I’ve known Jack for over a decade. Met him when I started to work for Lanigan.
Murray Lanigan was about eighty when I met him in an alley where two idiots were trying to rob him. I say idiots because the fools didn’t realize who they were fucking with.
I knew. I knew from the minute I set foot on the strip.
What the old man thought he was doing without his bodyguard I have no idea. To this day, I’m certain he suffered from some sort of dementia.
The casino I own used to be his, but by the time I started working for him, he was old news. A legend, but old news.
I beat up the two-bit thugs trying to rob him, and he hired me on the spot. I still think it’s because he mistook me for one of his sons, long dead by the time I came on the scene. It was partly my accent, heavier then since I’d just gotten into the country about a month earlier.
During one of his rare lucid moments, he changed his will, leaving the casino, hotel and the building itself to me. His children were pissed, but fuck them. I was the one who was with the old man the last years of his life. I was there when he was sick. When he was scared. I held his hand when he died.
And in some ways, he was like a father to me.
They contested the will, of course, but by that time I was eighteen, legally an adult, and thanks to him, a citizen of this country.
The will was iron-clad. They couldn’t touch me.
It’s because of me the casino’s standing and profitable today at a level it never was when he was alive. At his request, I honor my promise to make sure his family is taken care of. Even the vultures.
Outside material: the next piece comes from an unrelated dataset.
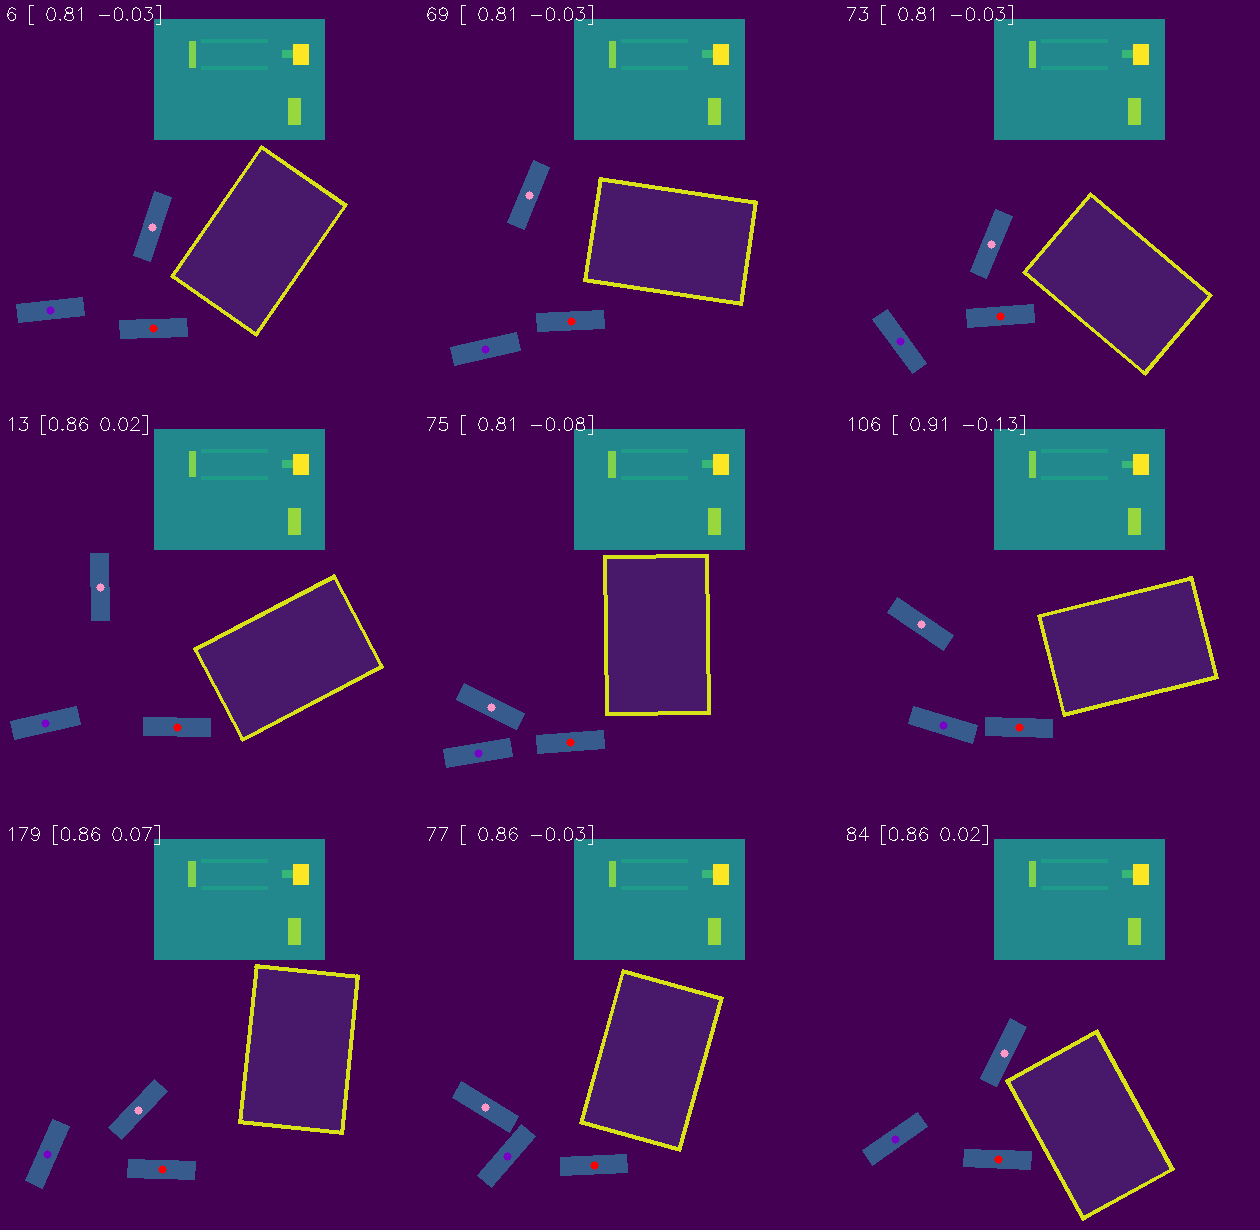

Jack was Lanigan’s attorney and I guess I inherited him, too.
His office is off the strip and by the time I arrive, he’s waiting on me.
“Giovanni, it’s good to see you,” Jack says, shaking my hand.
“Good to see you, Jack. I hope I’m not too late.” I take a seat in his office and he tells the secretary to bring whiskey.
“No, you’re right on time. And I’ve got some information for you.” He takes his seat behind his desk and opens a file on his computer.
After the secretary brings the whiskey, she leaves and he begins.
“You know the Williams family, I take it?” he asks as he pours and hands me my glass.
“Sean Williams Sr. was a senator on the east coast. Maine. Lived in D. C. for a time. Had a wife and son. Had fostered another girl for a year before taking Sienna Williams in when she was eleven.”
That’s as far as I got but I want more.
He knows me well enough not to ask why I’m interested.
“Wife died a few years ago. Cancer,” he says. “The senator just recently passed away of a heart attack. He was involved in multiple scandals throughout his political career but nothing seemed to stick. The son, Sean, is twenty-six, and Ciara, the other girl they fostered was actually adopted by them.”
“Where’s the son?”
“Maine. He’s following in his father’s footsteps.”
“Another dirty politician?”
Jack smiles. “Something like that. The girl, Ciara Williams, is in town. Has been for a few months. You may know her current whereabouts better than I.”
I nod once.
He mimics my motion and goes on, not mentioning Ciara’s current state.
“Now the girl they fostered but didn’t adopt, her real name was Sienna Jacobs. Chase is new.”
“Where does the Jacobs come from?”
“She was found when she was about a year old. Left in a public restroom, poor kid.”
He hands me two print outs of a too-skinny baby. I know it’s her the minute I see her face. It’s the eyes. Almond-shaped, and whiskey-colored and already scared.
I feel my chest tighten.
“She was filthy and starved. Had a gold bracelet with the name Jacobs on it wrapped around her wrist.”
I remember the only piece of jewelry she wore last night was a thin gold bracelet. At least she had it on when she was first brought to me. They would have stripped her of everything before the auction. No personal effects.
“She kept Williams as her name.”
“Did she legally change it to Chase at some point?”
“Not legally, no. Not as far as anything I found. And she’s been off the grid for seven years. No social media accounts. No publicly listed number. Nothing. There was some talk about an accusation she made against the senator and his son some years back. Went to the police to report abuse.”
“What kind of abuse?”
Jack looks through something on his computer, shakes his head. “There’s no file. Just says it was disproved. This I’m getting from a gossip magazine. No police report to prove she ever even went to them. If there was ever a file, it’s gone now. And then the girl disappeared. I’m guessing after what she did, she’d probably overstayed her welcome at the senator’s house.
“Now as far as the name Sienna Chase goes…” he trails off, he turns his monitor around. “Three living in the state of Nevada, none in Las Vegas. A Sienna Chase did pass away some years ago. It’s probably where the driver’s license she’s using comes from.”
“Huh.” I study the screen. What are you hiding from, Sienna Jacobs?
Jacobs.
Like she doesn’t exist.
“All right. Thank you, Jack.” I stand. “Let me know if you find out anything else. Dig for that police report. And find more gossip if you can.”
He stands too, extends his hand to shake mine. “I will. You take care now.”